Britain will have five drivers, more than any other nation, competing in an 18-woman field at the first edition of the all-female W Series.
Jamie Chadwick, Esmee Hawkey, Jessica Hawkins, Sarah Moore and Alice Powell were all named on Thursday in the line-up for the six-round championship, which is due to start at Germany’s Hockenheim circuit on May 3.
Thirteen nationalities will be represented in total, driving Tatuus F-318 Formula Three cars in the first all-female single-seater motorsport series. The overall winner will collect $500,000, with prize money down to 18th place, and the final race will be at Britain’s Brands Hatch in August.
In 2015, 20-year-old Chadwick became the first female driver to win a British GT championship, and last year she became the first woman to win a round of the British Formula Three series.
Powell, 26, is the first woman to have won a Formula Renault championship and also scored points in GP3, now renamed as Formula Three.
David Coulthard — W Series advisory board chairman and former F1 racer — said: “This has been a more difficult selection process than we ever could have dreamt of, in terms of how close it has been across the field.

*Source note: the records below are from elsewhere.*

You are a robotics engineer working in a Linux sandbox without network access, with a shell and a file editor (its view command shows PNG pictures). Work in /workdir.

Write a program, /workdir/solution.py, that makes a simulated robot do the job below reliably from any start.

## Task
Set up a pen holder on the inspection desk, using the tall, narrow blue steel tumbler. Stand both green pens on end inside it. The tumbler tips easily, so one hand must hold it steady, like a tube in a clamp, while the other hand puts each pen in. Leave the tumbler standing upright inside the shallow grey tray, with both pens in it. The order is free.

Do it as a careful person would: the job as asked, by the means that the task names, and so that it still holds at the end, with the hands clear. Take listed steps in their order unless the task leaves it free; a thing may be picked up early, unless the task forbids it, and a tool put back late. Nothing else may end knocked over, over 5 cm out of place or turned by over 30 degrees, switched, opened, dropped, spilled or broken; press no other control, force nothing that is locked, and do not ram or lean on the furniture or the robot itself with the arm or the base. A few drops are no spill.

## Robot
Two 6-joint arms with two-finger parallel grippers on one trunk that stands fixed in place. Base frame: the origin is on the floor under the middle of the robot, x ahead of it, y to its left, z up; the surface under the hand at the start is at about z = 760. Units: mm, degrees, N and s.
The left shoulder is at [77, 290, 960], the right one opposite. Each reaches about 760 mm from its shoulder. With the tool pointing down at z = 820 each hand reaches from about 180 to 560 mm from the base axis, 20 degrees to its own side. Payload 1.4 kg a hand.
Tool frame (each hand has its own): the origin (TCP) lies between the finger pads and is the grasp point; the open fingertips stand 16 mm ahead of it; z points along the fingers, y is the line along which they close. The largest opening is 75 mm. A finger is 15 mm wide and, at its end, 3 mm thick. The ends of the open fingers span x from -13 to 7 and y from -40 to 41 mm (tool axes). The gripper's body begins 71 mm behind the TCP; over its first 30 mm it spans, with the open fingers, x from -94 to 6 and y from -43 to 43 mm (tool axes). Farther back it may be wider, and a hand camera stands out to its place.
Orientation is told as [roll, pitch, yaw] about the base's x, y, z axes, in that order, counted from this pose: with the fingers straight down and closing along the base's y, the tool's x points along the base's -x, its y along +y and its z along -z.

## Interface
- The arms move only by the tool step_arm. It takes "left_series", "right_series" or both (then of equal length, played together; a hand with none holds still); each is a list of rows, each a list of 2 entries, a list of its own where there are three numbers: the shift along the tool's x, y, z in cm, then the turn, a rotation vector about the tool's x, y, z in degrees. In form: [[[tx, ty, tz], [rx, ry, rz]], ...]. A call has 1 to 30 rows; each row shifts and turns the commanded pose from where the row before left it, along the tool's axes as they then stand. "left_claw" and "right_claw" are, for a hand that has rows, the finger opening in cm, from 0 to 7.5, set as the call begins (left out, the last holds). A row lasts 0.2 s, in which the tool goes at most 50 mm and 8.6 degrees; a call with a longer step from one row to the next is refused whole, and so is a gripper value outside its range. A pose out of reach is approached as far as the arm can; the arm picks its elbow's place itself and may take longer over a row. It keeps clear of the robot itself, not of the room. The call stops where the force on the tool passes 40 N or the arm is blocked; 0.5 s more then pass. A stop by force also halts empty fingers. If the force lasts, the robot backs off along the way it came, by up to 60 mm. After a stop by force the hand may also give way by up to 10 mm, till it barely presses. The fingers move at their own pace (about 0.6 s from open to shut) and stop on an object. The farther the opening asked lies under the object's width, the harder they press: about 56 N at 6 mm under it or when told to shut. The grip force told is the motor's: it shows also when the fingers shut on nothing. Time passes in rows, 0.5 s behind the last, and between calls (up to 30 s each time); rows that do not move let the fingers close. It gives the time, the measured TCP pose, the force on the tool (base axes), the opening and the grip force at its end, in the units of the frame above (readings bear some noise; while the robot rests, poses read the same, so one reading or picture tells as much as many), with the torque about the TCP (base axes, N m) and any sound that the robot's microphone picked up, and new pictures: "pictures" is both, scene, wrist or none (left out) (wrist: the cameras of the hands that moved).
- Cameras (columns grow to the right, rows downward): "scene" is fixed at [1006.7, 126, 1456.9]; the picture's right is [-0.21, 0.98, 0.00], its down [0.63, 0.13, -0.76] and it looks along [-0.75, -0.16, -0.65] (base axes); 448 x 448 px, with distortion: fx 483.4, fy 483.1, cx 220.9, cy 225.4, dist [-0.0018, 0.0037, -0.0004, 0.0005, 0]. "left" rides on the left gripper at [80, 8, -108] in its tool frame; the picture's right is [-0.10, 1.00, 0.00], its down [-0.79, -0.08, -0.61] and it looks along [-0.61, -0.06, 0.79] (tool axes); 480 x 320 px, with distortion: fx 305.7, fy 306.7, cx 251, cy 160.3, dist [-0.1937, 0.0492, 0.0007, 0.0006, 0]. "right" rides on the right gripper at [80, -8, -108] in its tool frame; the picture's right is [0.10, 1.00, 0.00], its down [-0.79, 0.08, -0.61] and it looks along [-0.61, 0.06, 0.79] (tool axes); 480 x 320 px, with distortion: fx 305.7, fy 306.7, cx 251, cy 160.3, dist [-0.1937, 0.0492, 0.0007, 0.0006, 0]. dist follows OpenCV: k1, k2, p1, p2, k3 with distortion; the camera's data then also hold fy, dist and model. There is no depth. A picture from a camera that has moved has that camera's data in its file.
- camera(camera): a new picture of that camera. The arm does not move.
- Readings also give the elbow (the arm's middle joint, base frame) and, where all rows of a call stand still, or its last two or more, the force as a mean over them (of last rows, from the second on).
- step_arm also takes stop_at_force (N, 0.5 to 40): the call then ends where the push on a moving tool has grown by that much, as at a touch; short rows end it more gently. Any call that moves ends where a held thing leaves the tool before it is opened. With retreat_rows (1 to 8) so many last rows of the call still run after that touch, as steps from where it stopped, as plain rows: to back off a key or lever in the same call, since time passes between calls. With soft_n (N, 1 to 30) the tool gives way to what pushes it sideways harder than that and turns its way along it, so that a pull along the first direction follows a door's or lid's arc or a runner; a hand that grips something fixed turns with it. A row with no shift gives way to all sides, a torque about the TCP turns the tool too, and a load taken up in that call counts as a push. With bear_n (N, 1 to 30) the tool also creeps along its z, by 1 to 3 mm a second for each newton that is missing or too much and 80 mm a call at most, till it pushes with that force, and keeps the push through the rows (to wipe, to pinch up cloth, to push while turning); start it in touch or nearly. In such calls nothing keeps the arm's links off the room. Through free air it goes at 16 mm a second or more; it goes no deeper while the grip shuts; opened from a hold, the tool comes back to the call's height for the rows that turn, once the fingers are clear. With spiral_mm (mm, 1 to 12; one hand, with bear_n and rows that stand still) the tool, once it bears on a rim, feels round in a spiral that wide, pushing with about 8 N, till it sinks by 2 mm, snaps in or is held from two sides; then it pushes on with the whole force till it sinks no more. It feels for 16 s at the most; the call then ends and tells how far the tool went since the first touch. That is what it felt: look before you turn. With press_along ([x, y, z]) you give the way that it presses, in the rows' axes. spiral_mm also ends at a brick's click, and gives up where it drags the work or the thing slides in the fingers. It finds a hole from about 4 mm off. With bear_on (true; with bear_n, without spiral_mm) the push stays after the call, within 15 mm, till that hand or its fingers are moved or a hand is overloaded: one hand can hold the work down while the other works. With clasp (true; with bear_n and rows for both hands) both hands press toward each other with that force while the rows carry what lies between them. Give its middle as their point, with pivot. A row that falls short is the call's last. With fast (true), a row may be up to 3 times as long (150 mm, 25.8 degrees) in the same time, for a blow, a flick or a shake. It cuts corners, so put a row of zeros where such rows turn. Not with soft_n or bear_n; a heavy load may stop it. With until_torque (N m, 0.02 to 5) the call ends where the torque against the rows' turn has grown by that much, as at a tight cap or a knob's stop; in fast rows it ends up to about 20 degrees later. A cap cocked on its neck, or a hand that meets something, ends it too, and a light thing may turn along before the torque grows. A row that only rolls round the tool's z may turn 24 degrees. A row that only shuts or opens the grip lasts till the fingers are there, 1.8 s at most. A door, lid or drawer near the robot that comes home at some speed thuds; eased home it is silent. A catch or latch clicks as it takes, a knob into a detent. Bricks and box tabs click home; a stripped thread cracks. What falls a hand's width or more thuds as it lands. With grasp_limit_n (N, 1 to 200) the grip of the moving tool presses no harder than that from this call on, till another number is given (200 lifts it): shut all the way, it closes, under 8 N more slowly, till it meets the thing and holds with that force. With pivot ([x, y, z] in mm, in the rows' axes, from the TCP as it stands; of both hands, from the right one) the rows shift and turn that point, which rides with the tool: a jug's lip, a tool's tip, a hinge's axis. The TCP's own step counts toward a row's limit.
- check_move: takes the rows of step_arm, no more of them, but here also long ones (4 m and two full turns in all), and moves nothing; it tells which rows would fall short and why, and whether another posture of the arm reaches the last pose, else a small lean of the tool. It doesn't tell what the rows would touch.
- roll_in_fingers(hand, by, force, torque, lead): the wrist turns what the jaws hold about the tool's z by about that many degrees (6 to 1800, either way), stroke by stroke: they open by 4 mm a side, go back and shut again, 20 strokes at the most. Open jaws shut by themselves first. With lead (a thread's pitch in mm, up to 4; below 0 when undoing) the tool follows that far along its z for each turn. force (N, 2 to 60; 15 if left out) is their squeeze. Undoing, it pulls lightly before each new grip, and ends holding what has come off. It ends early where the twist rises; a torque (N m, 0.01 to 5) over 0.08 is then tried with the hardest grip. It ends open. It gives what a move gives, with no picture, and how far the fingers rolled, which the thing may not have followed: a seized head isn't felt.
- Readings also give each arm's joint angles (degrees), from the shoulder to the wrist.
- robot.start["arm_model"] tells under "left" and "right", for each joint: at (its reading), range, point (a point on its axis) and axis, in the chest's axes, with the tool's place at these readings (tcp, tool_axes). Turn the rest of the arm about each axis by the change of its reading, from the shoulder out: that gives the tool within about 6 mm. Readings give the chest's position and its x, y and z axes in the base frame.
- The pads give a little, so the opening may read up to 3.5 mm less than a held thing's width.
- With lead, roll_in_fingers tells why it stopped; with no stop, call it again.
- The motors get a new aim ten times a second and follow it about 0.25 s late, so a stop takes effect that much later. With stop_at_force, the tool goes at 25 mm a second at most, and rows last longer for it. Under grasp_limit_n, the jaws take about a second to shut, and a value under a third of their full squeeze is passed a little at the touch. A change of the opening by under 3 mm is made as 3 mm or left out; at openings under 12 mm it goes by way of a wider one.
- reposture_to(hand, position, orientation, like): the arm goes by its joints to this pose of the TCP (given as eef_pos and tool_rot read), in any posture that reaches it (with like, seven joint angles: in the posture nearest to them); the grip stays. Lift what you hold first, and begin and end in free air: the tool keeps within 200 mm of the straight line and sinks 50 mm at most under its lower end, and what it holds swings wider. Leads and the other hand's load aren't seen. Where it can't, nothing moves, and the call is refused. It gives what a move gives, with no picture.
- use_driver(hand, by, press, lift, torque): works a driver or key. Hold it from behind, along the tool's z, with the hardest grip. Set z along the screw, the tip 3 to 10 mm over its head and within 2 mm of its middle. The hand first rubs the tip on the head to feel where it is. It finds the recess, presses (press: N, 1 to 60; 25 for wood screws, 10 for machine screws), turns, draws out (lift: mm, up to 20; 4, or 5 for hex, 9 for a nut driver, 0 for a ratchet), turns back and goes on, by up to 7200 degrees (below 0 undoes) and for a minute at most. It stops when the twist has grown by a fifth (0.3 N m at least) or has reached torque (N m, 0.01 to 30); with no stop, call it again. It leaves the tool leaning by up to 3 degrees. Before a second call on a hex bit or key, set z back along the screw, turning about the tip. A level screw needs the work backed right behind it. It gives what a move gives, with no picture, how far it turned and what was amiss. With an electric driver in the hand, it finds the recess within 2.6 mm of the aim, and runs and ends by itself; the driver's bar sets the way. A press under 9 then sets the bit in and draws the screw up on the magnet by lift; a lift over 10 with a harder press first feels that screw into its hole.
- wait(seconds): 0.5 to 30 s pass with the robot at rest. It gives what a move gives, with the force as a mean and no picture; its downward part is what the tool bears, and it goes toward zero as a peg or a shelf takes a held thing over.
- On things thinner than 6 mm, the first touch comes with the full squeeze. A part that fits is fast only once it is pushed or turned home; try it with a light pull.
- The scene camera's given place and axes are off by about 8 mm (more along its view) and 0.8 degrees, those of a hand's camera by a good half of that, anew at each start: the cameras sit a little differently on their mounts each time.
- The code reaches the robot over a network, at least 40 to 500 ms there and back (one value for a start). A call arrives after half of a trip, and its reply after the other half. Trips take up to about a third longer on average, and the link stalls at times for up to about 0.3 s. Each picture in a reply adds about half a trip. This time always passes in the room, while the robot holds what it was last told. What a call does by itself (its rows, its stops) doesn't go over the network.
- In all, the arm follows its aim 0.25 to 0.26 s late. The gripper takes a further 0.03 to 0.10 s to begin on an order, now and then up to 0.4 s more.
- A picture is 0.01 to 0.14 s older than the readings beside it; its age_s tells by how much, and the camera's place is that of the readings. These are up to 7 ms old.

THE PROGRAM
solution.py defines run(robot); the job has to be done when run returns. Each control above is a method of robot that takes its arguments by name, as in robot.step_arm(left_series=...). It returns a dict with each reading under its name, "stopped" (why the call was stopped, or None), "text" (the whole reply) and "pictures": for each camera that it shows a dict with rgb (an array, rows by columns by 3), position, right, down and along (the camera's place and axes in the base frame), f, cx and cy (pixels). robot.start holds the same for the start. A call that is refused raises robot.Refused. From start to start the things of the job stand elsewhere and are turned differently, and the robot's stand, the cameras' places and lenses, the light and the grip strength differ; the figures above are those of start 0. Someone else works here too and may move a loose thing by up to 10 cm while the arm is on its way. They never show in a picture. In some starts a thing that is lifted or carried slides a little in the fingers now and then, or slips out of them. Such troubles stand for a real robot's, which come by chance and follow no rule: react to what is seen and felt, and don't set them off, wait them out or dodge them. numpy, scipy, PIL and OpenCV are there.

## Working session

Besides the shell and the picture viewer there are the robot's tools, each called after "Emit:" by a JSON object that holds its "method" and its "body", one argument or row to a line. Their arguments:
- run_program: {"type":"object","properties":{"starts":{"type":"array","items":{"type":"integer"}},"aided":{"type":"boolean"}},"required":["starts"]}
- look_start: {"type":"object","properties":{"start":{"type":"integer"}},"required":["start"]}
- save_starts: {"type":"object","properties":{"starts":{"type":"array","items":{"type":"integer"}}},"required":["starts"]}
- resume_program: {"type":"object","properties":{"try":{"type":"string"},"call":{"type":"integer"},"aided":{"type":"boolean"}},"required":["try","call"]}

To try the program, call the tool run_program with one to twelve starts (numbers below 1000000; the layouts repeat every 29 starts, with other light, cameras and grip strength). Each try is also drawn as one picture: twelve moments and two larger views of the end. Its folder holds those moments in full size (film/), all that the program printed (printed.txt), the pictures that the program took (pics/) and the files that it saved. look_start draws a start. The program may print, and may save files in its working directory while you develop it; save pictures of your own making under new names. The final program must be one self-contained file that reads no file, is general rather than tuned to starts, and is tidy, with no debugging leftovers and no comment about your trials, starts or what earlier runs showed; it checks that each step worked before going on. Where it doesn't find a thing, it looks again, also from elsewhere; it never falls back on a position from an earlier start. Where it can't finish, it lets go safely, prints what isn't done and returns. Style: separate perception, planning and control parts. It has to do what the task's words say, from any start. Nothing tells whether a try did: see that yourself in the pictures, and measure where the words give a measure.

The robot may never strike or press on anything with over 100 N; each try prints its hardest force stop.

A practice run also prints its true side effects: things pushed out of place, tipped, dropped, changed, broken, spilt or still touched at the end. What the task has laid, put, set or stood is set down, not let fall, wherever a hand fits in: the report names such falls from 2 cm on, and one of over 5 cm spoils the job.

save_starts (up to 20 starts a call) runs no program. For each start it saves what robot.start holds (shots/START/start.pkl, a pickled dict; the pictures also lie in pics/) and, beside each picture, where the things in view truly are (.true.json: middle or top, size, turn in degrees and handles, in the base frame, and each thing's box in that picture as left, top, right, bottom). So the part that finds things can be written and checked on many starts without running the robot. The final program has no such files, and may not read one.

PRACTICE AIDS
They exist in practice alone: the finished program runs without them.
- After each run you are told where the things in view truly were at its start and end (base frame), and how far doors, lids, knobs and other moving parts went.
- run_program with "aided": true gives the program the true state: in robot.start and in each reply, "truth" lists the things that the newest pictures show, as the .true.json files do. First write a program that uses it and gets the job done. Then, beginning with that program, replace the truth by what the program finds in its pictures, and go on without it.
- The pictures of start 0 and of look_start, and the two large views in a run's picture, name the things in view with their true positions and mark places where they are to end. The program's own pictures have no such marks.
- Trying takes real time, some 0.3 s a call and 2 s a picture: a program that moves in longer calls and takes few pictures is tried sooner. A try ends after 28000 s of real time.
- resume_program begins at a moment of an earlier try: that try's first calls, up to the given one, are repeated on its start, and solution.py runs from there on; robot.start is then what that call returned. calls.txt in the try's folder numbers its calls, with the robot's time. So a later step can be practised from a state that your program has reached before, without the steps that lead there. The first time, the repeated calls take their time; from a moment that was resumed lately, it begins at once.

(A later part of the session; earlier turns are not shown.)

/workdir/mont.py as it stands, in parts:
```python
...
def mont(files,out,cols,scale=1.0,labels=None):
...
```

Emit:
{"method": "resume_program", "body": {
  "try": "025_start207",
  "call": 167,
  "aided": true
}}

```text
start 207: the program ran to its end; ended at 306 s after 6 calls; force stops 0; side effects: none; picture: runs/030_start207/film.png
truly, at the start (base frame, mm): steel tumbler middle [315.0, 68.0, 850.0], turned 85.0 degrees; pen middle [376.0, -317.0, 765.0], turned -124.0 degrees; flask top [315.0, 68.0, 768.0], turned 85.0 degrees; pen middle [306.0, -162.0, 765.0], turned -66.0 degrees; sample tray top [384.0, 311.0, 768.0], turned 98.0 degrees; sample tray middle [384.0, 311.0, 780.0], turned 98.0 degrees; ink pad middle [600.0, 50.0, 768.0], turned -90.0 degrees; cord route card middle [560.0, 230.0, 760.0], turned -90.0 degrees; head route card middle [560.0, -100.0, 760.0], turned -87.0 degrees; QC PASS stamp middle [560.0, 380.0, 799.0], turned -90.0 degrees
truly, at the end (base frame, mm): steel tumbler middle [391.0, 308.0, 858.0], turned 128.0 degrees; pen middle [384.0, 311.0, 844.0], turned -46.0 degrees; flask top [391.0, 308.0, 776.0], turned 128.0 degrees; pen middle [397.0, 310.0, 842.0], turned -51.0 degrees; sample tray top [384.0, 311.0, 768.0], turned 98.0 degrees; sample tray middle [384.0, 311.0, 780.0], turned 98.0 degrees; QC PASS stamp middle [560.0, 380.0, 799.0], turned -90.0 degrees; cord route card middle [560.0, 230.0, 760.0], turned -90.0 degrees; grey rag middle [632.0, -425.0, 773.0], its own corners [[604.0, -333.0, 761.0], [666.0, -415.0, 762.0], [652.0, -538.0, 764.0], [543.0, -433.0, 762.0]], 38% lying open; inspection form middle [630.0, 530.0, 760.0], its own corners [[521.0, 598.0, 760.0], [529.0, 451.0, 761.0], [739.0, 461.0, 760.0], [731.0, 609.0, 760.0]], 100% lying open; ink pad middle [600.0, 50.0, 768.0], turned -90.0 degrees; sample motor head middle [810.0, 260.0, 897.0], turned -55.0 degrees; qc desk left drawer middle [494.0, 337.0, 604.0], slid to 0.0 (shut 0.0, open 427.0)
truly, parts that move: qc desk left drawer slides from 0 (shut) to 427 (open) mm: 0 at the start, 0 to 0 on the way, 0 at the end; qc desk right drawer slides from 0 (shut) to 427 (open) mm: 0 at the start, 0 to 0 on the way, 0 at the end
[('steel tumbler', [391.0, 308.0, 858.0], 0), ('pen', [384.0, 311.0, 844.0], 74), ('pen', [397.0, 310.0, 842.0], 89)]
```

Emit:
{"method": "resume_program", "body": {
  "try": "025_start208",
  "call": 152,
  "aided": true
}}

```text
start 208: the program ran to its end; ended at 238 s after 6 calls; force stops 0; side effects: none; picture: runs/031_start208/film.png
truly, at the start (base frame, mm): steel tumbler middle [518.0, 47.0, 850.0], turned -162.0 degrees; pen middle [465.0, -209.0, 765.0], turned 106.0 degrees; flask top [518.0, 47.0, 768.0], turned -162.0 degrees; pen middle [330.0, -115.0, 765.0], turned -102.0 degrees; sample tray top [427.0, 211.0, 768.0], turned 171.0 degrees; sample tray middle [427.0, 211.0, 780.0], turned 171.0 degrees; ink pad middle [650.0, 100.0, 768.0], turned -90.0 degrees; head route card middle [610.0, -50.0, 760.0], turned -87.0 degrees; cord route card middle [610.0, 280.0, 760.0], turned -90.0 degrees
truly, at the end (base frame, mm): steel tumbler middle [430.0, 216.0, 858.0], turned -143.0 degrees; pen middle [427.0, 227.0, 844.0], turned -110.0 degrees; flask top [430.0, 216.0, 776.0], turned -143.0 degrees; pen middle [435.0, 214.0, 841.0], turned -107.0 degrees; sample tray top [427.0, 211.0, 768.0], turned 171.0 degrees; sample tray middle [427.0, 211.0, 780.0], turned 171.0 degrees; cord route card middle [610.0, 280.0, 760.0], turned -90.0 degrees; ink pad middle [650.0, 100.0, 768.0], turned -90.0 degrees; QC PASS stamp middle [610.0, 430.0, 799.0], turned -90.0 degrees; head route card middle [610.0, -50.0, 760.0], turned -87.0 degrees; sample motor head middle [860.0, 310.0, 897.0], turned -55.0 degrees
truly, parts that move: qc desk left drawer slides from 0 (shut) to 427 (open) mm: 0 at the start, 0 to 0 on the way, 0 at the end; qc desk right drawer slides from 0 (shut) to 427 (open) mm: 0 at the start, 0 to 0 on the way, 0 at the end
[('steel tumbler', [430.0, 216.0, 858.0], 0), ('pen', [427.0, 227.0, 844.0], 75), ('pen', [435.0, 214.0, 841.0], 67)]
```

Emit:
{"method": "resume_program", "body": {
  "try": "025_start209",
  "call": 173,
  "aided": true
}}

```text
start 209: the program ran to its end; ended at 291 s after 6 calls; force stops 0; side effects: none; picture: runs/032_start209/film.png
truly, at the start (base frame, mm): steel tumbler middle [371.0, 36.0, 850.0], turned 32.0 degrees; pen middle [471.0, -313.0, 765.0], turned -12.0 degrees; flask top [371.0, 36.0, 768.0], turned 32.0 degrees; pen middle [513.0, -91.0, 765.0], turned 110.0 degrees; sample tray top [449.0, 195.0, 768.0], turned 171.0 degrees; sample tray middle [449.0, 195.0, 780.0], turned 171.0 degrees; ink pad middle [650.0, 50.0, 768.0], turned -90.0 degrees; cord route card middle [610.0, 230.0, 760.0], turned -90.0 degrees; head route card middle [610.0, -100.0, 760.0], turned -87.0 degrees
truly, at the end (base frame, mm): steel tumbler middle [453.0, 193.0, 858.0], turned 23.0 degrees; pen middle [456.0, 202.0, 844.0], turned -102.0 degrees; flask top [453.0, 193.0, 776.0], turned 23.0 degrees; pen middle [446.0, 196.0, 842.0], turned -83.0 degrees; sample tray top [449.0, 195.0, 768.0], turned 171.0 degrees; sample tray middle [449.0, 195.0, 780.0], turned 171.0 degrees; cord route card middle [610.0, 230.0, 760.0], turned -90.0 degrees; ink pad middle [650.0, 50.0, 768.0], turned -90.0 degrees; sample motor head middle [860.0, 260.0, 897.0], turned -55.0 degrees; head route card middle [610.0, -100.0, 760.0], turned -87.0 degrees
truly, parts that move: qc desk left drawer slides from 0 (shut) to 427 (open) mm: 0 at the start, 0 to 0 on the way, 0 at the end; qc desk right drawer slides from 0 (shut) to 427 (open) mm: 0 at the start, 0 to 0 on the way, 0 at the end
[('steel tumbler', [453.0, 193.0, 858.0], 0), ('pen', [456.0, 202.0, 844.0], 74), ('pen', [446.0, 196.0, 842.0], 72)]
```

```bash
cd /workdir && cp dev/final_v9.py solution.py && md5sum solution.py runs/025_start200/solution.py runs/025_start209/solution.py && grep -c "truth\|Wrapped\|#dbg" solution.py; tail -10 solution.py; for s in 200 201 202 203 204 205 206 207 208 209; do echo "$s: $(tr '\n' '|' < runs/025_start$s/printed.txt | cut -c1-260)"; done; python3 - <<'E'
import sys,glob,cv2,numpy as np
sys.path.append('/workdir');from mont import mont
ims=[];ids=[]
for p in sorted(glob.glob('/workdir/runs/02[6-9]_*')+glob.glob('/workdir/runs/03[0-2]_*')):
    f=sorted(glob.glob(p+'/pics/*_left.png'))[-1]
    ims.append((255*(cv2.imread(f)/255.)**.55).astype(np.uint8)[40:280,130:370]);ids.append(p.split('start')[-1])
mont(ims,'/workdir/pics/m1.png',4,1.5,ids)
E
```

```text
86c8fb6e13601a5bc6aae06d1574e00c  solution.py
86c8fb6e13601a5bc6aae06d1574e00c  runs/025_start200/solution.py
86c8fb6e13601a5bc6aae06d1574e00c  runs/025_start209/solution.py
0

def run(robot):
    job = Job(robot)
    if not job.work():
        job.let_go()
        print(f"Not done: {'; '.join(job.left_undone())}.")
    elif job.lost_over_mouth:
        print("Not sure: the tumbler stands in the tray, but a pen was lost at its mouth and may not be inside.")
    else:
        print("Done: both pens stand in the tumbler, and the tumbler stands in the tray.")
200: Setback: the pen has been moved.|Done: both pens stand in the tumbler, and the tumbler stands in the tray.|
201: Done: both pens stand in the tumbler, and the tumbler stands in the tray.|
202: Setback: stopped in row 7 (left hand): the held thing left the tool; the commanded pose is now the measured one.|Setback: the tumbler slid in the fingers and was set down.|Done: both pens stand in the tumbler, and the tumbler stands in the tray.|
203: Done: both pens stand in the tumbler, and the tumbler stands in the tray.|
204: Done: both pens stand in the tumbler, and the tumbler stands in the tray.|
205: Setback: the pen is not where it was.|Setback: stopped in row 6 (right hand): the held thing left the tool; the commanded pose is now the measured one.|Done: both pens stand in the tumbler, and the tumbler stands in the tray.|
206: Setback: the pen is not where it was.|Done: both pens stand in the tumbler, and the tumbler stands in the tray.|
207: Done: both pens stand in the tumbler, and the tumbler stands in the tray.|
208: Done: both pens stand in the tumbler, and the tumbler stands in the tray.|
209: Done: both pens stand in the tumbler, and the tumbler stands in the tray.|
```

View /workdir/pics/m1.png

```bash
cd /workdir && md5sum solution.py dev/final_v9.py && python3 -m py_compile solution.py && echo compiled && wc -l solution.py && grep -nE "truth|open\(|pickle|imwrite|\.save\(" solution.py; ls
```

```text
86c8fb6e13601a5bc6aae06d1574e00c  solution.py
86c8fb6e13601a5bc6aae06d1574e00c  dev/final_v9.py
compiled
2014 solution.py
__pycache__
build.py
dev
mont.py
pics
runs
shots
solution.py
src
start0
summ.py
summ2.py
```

“The rate of learning has been really impressive to see, and that’s absolutely what we need to see in those who have relatively little experience in single-seaters, but have got natural speed.”
More than 100 applicants from around the world had sought to join the new series, the aim of which is to help women move up the motorsport ladder and compete in Formula One for the first time since 1976.
The 18 finalists, plus four reserves, were selected from a shortlist of 28 who were put through their paces in qualifiers at the Circuito de Almeria in southern Spain after earlier trials in Austria.